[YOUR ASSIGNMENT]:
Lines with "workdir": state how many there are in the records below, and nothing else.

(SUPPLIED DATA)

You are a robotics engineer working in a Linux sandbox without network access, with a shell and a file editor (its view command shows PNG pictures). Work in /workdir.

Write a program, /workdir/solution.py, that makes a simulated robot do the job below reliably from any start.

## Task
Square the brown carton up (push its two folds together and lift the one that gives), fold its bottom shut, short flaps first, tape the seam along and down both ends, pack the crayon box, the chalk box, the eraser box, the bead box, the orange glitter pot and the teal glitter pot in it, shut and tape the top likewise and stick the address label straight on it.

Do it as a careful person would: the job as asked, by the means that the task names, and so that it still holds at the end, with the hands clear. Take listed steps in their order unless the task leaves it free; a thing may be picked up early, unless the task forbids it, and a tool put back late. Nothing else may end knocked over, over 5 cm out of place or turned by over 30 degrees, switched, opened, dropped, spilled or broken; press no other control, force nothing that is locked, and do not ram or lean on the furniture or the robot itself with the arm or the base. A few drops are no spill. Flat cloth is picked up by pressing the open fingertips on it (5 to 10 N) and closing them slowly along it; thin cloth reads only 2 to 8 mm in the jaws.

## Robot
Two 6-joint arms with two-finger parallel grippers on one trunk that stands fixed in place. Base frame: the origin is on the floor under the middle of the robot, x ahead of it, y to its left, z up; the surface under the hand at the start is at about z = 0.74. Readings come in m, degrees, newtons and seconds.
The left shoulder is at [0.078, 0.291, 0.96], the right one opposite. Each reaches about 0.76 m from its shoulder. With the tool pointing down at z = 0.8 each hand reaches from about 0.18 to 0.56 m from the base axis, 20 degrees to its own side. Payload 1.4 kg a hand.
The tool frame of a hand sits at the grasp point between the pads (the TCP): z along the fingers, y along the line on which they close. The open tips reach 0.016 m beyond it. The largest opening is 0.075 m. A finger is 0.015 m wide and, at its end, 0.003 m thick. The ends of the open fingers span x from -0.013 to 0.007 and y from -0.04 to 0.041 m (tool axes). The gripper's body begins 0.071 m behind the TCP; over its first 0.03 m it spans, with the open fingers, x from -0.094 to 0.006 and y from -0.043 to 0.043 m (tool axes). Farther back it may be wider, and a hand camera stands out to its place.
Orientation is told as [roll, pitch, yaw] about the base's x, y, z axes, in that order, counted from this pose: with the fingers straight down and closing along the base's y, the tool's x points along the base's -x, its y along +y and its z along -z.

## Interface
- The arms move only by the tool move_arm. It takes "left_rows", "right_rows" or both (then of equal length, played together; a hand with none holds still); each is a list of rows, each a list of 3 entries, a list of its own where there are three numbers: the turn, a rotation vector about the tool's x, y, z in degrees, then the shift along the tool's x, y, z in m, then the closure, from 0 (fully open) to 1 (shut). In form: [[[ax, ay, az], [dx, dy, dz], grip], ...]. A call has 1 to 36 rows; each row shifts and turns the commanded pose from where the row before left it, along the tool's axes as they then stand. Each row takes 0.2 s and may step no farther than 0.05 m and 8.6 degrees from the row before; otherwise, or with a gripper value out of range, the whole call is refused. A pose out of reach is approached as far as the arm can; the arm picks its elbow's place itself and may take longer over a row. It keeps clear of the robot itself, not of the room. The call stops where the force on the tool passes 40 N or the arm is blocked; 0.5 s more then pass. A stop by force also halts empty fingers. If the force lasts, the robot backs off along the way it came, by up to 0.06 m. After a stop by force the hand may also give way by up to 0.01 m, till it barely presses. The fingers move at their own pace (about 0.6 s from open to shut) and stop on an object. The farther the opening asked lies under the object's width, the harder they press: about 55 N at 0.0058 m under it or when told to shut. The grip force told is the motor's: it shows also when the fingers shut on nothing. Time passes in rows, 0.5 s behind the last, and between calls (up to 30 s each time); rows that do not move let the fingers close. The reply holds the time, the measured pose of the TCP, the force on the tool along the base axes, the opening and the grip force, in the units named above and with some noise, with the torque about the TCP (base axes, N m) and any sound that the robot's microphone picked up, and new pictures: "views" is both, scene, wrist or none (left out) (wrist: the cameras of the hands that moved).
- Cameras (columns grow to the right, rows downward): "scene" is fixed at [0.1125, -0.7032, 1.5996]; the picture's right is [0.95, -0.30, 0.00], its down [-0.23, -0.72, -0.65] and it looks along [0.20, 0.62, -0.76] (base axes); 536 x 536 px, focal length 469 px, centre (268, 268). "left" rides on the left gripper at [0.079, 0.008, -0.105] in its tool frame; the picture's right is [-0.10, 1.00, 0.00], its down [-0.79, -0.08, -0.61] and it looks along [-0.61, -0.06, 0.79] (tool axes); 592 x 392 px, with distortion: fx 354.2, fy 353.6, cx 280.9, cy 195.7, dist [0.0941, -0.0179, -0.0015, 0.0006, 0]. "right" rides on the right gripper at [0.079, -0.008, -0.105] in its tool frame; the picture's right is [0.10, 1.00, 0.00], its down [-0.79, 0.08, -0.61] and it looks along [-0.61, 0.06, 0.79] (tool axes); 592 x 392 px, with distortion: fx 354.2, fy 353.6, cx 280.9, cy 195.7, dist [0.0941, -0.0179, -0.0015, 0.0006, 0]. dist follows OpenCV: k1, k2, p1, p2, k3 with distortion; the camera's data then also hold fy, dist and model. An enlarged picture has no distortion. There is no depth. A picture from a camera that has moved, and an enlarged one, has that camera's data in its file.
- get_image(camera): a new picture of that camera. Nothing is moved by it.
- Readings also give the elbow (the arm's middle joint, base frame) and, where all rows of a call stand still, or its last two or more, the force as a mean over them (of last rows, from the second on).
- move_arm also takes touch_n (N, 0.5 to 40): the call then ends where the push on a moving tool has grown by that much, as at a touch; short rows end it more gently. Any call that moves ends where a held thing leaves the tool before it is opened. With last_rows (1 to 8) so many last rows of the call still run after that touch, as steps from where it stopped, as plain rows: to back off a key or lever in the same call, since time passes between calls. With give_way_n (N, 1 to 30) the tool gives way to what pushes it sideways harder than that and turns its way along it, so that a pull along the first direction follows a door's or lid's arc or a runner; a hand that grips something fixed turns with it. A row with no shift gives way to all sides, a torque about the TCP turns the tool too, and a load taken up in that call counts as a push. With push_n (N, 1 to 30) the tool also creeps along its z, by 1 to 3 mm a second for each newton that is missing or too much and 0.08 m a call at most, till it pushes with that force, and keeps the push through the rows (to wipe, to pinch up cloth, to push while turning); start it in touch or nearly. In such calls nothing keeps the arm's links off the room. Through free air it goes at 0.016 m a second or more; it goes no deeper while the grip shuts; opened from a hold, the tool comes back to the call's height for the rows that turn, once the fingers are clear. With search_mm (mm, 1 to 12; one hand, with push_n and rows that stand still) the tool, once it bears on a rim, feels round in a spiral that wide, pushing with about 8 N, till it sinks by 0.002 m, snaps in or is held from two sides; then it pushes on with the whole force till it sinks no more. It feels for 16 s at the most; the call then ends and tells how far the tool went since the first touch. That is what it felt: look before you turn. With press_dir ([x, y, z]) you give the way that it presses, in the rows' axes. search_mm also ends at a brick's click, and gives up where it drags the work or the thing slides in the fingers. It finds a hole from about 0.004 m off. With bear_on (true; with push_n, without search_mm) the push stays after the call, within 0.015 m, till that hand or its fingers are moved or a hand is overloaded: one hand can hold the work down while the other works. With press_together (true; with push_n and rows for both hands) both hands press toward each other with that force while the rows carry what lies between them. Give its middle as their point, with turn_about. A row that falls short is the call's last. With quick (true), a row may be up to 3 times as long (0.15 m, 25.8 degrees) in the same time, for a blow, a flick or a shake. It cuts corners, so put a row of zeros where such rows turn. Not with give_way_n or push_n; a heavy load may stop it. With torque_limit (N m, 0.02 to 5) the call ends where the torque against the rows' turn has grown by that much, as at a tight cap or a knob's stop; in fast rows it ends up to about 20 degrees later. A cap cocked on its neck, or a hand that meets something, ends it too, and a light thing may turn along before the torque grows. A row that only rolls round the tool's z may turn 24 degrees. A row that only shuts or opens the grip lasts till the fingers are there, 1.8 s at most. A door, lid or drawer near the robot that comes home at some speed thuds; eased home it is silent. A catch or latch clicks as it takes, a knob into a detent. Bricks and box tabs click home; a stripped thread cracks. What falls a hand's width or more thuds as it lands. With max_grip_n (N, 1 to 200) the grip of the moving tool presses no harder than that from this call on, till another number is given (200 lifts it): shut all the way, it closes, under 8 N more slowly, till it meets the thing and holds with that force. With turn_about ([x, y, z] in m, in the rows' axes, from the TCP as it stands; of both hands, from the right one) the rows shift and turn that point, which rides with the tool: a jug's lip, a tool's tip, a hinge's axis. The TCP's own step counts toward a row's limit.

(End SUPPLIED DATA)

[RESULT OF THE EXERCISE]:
2